Validating the Person We Love!

Okay so you are in the middle of an argument and you desperately want your partner to understand you, validate you, and agree with you.  But he, she or ze is just as upset as you are and not showing any signs that they are going to validate you.  We all know that when we are invalidated, our arousal goes up and we feel that mixture of hurt, anger, and fear.  Sometimes your reaction would be to run because you are hurt or for fear of further hurt.  And other times you will attack because sometimes fear turns into anger very fast.  Thus, the signs that you are in an invalidation cycle are in full swing.

So now what?  So the first thing we can do is validate ourselves. If you don’t validate yourself, who will.  Identify your own emotions and look for disappointment, hurt, loneliness, and fear.  Remind yourself that it makes sense that you are feeling the way you do when you are in conflict or not being understood.  Next, notice your urges to attack and don’t act on those urges.  Then validate how hard it is to not react in a destructive way when you feel attacked by your partner.  Notice your composure and feel good about your efforts.  Now notice that your emotions and your urge to attack or withdraw are receding a bit.  Remind yourself that this is the person you love and that they love you.  This is a great way to validate that this is hard work and pain is in the service of something important!

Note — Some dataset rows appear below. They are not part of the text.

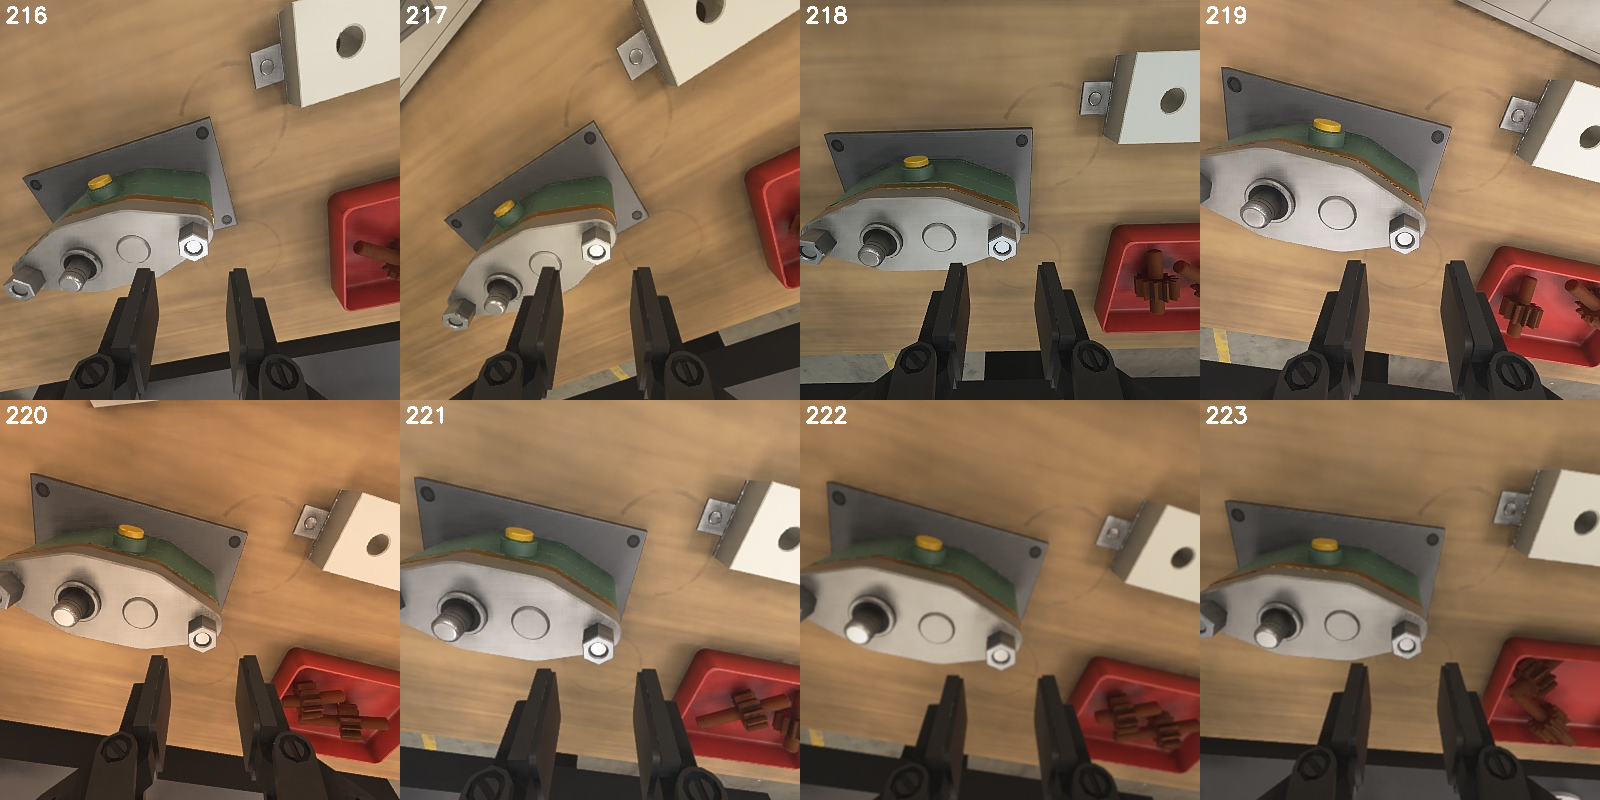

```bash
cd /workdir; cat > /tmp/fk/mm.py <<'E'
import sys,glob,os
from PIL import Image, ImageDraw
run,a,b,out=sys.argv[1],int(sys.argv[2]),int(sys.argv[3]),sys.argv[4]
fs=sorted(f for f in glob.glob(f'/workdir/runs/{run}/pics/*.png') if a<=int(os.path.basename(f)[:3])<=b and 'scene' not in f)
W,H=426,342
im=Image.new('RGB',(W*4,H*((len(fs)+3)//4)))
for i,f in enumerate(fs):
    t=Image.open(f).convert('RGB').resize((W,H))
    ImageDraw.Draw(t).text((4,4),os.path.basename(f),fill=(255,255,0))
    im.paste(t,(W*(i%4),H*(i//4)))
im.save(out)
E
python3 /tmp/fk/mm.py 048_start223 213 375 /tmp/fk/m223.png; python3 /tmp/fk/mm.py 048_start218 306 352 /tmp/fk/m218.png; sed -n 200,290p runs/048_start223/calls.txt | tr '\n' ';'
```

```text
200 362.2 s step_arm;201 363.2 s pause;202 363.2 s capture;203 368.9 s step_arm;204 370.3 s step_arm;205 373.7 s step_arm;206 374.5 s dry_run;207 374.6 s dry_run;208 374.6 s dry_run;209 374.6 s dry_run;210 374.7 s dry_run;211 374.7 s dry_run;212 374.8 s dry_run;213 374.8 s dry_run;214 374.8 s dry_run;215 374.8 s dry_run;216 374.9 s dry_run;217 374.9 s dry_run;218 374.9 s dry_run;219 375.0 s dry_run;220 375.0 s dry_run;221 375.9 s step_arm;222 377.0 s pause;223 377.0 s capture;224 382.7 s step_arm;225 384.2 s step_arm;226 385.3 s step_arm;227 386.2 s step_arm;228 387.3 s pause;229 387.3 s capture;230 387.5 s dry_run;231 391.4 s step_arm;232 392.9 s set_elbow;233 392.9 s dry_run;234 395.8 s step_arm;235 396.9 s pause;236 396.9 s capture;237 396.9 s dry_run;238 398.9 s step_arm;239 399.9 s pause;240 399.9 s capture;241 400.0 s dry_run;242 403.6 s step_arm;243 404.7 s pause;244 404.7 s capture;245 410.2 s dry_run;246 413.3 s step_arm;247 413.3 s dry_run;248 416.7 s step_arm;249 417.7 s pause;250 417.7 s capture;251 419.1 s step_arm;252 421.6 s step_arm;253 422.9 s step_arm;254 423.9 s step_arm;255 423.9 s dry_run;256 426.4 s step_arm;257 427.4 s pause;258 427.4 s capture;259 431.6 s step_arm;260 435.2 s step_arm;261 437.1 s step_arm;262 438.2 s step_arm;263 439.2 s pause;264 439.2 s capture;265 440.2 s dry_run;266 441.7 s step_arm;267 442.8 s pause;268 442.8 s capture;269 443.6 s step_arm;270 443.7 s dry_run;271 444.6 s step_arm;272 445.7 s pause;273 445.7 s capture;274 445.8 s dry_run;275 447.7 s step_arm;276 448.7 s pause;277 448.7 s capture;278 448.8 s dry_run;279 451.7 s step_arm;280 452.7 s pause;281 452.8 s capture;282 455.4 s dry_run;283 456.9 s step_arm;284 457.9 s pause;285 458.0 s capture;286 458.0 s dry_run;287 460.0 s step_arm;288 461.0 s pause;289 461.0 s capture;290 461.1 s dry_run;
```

Validation holds a lot of promise and not only does it work, it works quickly.  Now, If you can find the courage, after validating yourself, try to validate your partner. If you can validate your partner three times in the middle of an argument, your partner will more than likely stop the attack.  Although not easy, the validation rule of threes has the potential to stop the negative cycle and increase the validation cycle.  Now try it and see if it works!